As shown below there was confusion from our users as to the meaning of the Trader Joe’s style flower featured at our bottom navigation bar. We ultimately deleted the flower and added text to our bottom navigation bar to assist users’ needs.
This screen shows shoppers’ pain points when selecting produce. For example purposes our team used an avocado and simply asked our users to add it to their cart. Initially, users were confused why our avocado screen layout varied from other product screens. Our cart icon was also a point of confusion for our users and we changed it in later iterations.
Our schedule pickup screen was a full of information and needed some hierarchy as shown in later screens.
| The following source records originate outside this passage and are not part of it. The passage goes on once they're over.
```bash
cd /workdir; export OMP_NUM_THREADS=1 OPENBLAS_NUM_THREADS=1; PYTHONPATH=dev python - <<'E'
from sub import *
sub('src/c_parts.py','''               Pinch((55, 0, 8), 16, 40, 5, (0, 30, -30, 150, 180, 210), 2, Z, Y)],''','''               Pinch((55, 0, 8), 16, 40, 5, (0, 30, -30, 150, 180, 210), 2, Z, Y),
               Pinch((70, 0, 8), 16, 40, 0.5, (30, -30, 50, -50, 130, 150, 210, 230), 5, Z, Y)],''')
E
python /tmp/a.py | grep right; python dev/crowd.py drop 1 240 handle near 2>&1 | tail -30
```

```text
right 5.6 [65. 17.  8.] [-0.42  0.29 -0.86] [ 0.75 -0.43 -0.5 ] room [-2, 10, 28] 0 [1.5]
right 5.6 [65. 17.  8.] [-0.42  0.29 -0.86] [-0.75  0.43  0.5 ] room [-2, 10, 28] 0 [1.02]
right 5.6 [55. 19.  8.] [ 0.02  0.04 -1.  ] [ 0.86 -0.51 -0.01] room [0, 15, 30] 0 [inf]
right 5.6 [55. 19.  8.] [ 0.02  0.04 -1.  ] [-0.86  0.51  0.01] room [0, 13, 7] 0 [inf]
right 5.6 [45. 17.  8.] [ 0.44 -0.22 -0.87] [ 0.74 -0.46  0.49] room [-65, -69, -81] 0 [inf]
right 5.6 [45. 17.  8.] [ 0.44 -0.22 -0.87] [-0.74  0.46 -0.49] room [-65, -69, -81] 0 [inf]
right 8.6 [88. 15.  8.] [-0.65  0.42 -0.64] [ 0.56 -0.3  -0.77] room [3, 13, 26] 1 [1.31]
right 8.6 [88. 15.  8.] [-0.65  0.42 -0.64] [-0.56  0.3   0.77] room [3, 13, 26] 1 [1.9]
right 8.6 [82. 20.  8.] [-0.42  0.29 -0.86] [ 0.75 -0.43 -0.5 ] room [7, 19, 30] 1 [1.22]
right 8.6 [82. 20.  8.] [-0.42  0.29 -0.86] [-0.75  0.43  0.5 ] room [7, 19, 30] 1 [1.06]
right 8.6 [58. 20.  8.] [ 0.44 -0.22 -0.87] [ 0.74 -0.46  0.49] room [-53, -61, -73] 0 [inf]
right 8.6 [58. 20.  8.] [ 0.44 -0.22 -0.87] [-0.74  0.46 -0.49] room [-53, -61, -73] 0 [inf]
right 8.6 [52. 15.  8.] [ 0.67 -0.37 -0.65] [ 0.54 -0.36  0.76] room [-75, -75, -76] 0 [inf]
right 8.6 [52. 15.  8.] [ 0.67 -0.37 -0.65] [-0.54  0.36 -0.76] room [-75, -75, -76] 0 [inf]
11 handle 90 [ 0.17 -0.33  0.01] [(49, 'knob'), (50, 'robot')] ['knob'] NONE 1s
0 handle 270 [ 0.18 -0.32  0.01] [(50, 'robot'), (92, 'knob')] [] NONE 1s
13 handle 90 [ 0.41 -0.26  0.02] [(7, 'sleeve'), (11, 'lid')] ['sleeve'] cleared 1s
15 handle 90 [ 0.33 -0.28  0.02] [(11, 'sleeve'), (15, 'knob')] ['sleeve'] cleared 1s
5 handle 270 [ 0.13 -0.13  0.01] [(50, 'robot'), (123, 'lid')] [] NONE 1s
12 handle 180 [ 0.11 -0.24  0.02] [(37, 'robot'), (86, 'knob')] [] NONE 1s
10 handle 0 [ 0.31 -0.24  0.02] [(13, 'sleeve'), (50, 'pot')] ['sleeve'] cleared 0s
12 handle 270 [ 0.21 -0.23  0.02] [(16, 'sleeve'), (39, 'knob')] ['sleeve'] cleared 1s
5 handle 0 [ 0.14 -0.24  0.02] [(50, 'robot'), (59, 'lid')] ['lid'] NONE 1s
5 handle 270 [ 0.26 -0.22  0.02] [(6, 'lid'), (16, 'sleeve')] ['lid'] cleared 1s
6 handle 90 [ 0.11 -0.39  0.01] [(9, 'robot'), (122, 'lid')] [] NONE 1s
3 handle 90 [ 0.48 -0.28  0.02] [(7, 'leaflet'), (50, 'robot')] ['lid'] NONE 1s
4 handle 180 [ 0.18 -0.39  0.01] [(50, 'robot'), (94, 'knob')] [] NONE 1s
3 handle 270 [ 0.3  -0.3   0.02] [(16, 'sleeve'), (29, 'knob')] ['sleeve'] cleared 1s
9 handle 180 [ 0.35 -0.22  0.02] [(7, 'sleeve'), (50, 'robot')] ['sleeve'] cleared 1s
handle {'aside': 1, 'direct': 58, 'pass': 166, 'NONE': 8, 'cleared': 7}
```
The unusable map featured in our low fidelity wireframe was unnecessary and users were overwhelmed by all the information.
The screen proposed for previously ordered products had several iterations as well. We had first created a “shopping list” screen for our users and they suggested it was the same as using a previously ordered screen to easily navigate their previous purchases and add them to their cart for future orders.
We also made changes to our choose location screen. We removed the featuritis toggle option which was not necessary and created the option to enter your zip code to navigate Trader Joe’s Express locations.
Finally, we added a SMS reminder not only 30 minutes prior to pick-up but also added a reminder notification one hour prior to pick up that would give shoppers an opportunity to cancel or reschedule their order.
This chart below shows a task flow we utilized for our usability tests while testing our Trader Joe’s Express app:
Below is an example of our prototype for Trader Joe’s Express.
Please keep in mind this prototype is not completely finished and feel free to follow our task flow as mentioned above for completed usability.
Click here to view the project `Trader Joe's Express Final Mockup`
This prototype brought to you by InVisionApp
The chart below includes our user flow for our proposed Trader Joe’s Express app:
Below you is an example of our primary persona, Marni and her new user journey as she navigates our Trader Joe’s Express app:
Some next steps include, but are not limited to; researching physical feasibility for existing locations, meet with the Trader Joe’s marketing team to consult, contact developers with build out costs and locations and eventually expand to other metropolitan locations and markets.